A abertura dos trabalhos da Assembleia Legislativa de Pernambuco (Alepe) em 2026 foi marcada por um clima de tensão contida, gestos calculados e um discurso estratégico da governadora Raquel Lyra, que escolheu o tom da conciliação em um cenário político historicamente turbulento entre o Executivo e o Legislativo estadual.
Diante dos deputados estaduais, Raquel reforçou que o novo ano exige “responsabilidade política ainda maior” por se tratar de um período eleitoral, e fez um apelo direto à união entre os poderes. Em sua fala, destacou que o futuro de Pernambuco depende de equilíbrio e maturidade institucional. “O futuro não se constrói com gritos, mas com serenidade, coragem e trabalhando incansavelmente”, afirmou, em uma clara sinalização de que pretende evitar o embate direto, ao menos no discurso público.
A governadora também fez questão de agradecer a parceria da Assembleia Legislativa e dos prefeitos pernambucanos, creditando aos canais de diálogo os avanços obtidos até agora. Segundo ela, as entregas do governo só foram possíveis porque houve “diálogo e respeito acima de tudo”, uma frase que soou como resposta indireta às críticas recorrentes de parte do parlamento.

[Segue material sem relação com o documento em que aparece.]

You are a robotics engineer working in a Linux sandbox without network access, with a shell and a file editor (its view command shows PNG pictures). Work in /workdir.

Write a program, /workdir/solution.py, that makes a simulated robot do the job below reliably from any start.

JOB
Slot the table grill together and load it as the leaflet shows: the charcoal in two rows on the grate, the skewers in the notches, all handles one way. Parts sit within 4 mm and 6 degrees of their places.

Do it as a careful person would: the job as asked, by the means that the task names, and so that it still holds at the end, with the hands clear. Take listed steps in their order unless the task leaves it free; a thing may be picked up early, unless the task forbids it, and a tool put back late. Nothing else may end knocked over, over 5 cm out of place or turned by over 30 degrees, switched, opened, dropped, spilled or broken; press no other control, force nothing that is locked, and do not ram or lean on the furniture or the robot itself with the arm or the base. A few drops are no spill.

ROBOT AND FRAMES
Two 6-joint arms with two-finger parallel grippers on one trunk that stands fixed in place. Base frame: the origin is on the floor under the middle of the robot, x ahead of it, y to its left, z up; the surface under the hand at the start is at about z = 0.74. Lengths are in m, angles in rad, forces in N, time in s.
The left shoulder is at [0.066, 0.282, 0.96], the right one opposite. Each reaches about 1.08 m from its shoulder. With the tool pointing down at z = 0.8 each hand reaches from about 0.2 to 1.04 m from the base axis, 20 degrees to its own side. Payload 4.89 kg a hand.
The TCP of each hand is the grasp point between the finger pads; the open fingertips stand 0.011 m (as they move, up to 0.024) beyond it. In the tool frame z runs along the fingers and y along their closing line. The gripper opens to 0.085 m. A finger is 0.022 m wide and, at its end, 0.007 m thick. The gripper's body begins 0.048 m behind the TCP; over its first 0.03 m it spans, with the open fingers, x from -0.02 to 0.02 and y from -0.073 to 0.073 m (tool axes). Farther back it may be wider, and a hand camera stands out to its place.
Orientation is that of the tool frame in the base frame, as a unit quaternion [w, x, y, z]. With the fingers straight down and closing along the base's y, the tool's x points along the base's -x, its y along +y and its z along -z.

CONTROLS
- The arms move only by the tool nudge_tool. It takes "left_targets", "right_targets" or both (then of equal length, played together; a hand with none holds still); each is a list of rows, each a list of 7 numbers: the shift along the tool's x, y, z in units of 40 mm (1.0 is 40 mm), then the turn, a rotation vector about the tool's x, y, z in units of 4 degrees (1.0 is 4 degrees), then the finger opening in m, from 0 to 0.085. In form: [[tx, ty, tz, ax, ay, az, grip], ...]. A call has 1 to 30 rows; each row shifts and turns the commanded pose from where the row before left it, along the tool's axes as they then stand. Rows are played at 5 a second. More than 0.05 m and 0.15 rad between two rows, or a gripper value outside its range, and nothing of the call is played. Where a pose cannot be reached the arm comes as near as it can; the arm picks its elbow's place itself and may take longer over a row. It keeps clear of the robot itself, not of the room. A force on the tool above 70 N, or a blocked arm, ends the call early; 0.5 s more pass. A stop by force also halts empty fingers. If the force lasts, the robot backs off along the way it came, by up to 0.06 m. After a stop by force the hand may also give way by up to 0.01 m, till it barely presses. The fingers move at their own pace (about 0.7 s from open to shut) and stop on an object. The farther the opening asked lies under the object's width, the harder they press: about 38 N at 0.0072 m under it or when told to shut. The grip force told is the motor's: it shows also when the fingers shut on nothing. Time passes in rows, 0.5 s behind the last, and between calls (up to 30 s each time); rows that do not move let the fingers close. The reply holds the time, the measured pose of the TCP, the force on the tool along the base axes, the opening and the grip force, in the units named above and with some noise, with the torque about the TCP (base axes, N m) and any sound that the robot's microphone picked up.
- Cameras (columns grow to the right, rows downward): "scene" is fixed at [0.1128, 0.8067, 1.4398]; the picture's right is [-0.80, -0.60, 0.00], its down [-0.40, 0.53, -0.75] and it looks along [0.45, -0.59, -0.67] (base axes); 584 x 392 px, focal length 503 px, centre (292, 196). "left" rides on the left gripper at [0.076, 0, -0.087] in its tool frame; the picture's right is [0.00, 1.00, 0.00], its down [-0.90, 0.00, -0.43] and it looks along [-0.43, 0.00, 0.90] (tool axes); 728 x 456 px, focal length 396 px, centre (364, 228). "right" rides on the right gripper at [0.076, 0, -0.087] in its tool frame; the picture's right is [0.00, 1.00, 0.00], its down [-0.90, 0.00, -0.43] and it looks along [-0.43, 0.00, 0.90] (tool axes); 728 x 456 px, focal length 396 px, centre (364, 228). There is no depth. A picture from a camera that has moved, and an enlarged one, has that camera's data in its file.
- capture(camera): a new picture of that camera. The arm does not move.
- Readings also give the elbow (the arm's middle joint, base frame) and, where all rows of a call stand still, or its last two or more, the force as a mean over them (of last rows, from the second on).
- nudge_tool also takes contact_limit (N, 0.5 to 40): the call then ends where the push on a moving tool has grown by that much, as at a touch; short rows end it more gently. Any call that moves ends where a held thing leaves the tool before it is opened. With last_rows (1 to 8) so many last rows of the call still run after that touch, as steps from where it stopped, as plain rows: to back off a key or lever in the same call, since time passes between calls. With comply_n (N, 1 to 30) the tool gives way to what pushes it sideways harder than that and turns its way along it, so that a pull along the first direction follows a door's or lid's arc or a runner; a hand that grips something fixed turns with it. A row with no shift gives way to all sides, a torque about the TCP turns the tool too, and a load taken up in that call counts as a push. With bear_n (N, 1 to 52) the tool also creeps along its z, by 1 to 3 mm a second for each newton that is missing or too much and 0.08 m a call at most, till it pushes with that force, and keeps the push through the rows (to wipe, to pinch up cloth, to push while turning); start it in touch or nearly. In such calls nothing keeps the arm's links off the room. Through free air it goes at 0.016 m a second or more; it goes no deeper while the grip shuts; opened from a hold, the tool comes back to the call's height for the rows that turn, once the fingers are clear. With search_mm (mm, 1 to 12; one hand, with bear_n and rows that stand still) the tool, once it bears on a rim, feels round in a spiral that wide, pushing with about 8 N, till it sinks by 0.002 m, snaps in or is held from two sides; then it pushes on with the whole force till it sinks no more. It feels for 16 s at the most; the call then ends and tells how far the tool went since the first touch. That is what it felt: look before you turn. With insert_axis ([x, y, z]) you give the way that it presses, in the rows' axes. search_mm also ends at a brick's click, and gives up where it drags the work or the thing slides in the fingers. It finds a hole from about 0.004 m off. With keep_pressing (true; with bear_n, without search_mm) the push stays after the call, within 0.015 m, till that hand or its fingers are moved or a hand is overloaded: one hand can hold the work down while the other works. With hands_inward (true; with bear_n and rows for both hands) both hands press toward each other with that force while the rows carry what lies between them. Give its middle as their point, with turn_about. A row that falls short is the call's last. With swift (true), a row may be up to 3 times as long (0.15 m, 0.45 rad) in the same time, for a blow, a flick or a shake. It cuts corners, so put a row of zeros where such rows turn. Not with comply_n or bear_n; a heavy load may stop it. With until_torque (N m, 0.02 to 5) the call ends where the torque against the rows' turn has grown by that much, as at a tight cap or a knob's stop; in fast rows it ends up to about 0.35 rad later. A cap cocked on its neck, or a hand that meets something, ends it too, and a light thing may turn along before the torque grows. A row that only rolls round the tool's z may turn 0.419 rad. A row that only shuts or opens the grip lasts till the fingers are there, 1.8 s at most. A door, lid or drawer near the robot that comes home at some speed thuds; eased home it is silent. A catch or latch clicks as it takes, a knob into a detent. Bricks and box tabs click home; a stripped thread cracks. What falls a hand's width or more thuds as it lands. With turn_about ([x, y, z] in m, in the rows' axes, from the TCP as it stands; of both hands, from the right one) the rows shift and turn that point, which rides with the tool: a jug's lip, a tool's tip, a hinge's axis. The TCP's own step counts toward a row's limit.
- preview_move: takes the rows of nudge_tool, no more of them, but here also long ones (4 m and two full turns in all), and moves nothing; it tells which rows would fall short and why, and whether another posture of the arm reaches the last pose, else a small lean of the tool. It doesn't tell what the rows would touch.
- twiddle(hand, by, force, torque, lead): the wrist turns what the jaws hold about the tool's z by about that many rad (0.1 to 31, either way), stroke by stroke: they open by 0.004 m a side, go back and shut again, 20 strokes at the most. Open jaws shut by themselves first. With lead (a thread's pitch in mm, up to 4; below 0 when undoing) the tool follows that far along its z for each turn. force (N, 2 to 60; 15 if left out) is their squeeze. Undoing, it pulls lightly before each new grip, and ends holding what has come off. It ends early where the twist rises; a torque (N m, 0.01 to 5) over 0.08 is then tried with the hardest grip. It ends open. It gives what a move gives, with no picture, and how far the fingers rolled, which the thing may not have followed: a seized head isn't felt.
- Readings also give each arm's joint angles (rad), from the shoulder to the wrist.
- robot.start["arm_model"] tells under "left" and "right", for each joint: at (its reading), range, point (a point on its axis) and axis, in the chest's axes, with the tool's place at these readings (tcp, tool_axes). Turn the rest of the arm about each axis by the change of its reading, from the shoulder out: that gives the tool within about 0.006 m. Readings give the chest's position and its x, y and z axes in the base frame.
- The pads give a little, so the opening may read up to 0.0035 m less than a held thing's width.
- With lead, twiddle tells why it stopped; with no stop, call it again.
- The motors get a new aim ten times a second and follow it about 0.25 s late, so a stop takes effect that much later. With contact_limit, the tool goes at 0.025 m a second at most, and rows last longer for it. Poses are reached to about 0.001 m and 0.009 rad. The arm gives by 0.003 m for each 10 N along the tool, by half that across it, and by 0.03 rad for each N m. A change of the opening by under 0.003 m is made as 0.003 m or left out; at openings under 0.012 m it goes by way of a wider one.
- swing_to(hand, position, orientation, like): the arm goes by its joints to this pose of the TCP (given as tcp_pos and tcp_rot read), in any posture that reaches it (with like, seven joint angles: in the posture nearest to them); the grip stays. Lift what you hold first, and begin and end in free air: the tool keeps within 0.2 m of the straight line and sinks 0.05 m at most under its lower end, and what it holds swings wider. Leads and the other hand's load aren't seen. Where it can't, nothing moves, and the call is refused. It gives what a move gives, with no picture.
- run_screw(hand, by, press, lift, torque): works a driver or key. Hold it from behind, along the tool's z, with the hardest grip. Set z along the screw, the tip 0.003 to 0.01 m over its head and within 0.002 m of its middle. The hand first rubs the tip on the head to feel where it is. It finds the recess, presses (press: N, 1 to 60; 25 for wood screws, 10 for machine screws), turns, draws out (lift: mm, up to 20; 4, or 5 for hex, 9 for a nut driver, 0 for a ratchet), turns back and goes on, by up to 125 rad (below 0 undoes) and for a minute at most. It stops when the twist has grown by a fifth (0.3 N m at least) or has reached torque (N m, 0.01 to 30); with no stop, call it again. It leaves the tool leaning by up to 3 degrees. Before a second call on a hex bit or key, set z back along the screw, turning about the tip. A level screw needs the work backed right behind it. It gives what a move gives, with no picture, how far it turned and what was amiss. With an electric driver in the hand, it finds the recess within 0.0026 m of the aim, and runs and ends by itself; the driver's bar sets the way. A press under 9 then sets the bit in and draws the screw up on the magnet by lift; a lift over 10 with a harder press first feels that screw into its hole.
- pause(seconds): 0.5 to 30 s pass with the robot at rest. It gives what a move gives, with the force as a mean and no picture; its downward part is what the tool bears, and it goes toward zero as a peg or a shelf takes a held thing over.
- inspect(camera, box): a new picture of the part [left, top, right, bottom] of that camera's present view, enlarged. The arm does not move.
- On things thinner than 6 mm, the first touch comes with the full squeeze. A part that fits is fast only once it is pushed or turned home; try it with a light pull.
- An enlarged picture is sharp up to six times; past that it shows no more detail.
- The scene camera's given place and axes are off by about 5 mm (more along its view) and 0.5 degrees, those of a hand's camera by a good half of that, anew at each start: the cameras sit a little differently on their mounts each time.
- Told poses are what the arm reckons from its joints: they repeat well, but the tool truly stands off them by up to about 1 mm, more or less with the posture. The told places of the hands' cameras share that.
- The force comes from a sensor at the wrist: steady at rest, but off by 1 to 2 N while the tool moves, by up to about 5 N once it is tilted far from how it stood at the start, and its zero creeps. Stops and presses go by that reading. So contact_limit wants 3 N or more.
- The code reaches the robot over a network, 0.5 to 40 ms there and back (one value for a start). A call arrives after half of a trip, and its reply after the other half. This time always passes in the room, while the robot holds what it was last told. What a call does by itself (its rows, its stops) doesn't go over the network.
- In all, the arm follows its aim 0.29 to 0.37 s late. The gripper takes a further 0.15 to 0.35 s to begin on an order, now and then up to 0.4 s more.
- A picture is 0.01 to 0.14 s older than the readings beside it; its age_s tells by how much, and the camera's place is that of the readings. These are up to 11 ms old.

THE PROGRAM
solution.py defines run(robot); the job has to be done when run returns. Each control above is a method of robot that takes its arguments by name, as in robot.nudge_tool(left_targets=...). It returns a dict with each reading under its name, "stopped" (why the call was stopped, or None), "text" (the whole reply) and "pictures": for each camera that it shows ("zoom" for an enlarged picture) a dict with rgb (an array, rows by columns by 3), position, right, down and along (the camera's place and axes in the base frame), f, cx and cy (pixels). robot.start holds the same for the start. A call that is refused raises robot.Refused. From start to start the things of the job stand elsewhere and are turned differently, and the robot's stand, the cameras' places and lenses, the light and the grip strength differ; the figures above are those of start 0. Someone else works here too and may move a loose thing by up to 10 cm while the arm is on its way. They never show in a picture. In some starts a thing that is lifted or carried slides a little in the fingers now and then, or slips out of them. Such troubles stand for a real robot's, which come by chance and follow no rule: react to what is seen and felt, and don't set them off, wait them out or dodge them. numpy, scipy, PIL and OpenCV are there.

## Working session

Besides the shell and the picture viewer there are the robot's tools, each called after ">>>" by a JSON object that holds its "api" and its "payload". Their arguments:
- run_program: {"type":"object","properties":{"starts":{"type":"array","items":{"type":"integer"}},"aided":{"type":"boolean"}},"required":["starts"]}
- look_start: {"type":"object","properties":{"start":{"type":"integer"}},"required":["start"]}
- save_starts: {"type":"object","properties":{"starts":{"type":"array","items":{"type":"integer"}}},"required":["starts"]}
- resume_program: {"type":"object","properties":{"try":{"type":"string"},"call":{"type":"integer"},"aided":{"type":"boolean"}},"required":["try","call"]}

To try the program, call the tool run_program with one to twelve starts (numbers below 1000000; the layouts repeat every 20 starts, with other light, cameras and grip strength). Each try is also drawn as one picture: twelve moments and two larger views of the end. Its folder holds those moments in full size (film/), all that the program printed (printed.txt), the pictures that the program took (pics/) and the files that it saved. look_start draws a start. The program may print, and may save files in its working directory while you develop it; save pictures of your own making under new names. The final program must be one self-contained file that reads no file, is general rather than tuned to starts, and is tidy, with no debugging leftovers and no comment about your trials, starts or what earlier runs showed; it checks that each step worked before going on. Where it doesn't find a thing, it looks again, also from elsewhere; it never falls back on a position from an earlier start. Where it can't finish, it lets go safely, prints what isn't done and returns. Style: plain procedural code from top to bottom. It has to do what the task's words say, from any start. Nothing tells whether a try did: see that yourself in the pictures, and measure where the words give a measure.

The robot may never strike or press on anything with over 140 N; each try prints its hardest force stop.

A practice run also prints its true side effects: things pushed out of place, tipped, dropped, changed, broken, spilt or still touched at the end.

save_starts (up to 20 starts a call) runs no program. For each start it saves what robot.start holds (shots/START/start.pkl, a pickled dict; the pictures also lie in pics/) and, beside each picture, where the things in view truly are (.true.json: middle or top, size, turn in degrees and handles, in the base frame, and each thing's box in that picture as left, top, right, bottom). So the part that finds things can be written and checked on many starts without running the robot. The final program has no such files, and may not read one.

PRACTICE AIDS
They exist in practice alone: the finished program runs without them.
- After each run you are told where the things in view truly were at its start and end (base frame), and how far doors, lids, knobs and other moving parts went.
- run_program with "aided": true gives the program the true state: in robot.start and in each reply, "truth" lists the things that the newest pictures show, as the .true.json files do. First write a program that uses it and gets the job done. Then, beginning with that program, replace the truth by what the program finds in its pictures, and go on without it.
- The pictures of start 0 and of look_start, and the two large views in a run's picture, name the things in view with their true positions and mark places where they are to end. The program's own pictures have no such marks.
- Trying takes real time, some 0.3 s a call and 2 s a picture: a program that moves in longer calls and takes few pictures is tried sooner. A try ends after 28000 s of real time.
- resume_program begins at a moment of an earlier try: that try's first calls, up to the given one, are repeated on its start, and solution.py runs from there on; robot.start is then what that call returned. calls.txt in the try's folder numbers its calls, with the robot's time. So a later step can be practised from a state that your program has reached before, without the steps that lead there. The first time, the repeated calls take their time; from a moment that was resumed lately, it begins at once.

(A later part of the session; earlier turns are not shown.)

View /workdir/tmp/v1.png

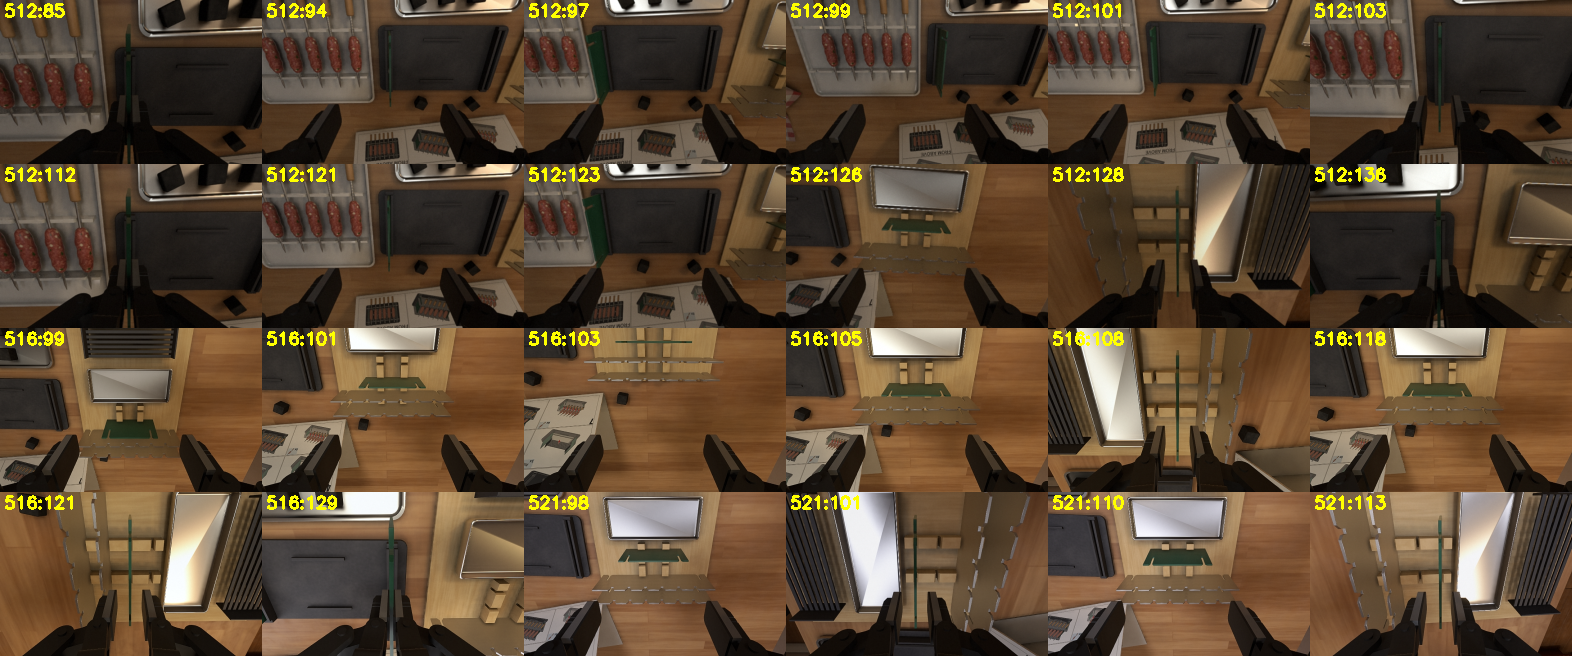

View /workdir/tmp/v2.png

O tom conciliador contrastou com o discurso feito pouco antes pelo presidente da Alepe, deputado Álvaro Porto, adversário político da governadora. Sem citar nomes, ele falou em “ataques à imagem do Legislativo” e acusou a existência de “tentativas patrocinadas por aqueles que querem um legislativo submisso, acovardado e inerte”. Em tom firme, completou: “Não serei silente diante das agressões, não me apequenarei perante aqueles que, por motivos inconfessáveis, nos querem como um poder subalterno, subserviente e subjugado”.
Apesar da dureza das palavras, Raquel Lyra optou por não rebater. Ignorou o teor do discurso e manteve sua linha de fala institucional, evitando alimentar a disputa no plenário. O gesto foi interpretado por aliados como estratégia de distensionamento, especialmente em um ano em que a pauta política deve se misturar com a agenda eleitoral.
Mesmo com o histórico recente de embates públicos entre os dois poderes, a sessão foi considerada mais serena do que as aberturas legislativas de 2024 e 2025. No ano passado, o clima foi mais pesado: em 2024, Álvaro Porto chegou a usar palavras ofensivas contra a governadora sem perceber que o microfone da mesa estava aberto. Já em 2025, além do discurso duro do presidente da Casa, a governadora também enfrentou críticas diretas do líder da oposição, deputado Diogo Moraes.
Desta vez, a tensão maior veio das galerias. Dois pequenos grupos — policiais civis e defensores do passe livre — protestaram durante a sessão, gritando palavras de ordem. As manifestações, no entanto, foram abafadas pelas palmas de apoiadores, integrantes da base governista e secretários estaduais que acompanharam a governadora.
Nos bastidores, o Palácio do Campo das Princesas também adotou uma estratégia para poupar Raquel de novos desgastes. A confirmação de sua ida à Alepe só foi feita na hora do almoço, e a agenda foi organizada para que ela não precisasse permanecer no plenário durante o discurso do líder da oposição, deputado Cayo Albino. Assim que concluiu sua fala, a governadora deixou o local alegando outros compromissos oficiais.
A saída provocou um esvaziamento quase imediato do plenário e das galerias. Dos 42 deputados que registraram presença no início da sessão, menos de 15 permaneceram para acompanhar os pronunciamentos finais de Cayo Albino e da líder do Governo na Casa, deputada Socorro Pimentel.
O episódio escancarou que, apesar do discurso de união, a relação entre Executivo e Legislativo segue marcada por desconfianças e movimentos táticos. Ainda assim, a abertura de 2026 deixou um recado claro: ao menos publicamente, o governo do Estado quer trocar o confronto direto por uma narrativa de estabilidade institucional — algo que pode pesar tanto na governabilidade quanto no ambiente eleitoral que se desenha em Pernambuco.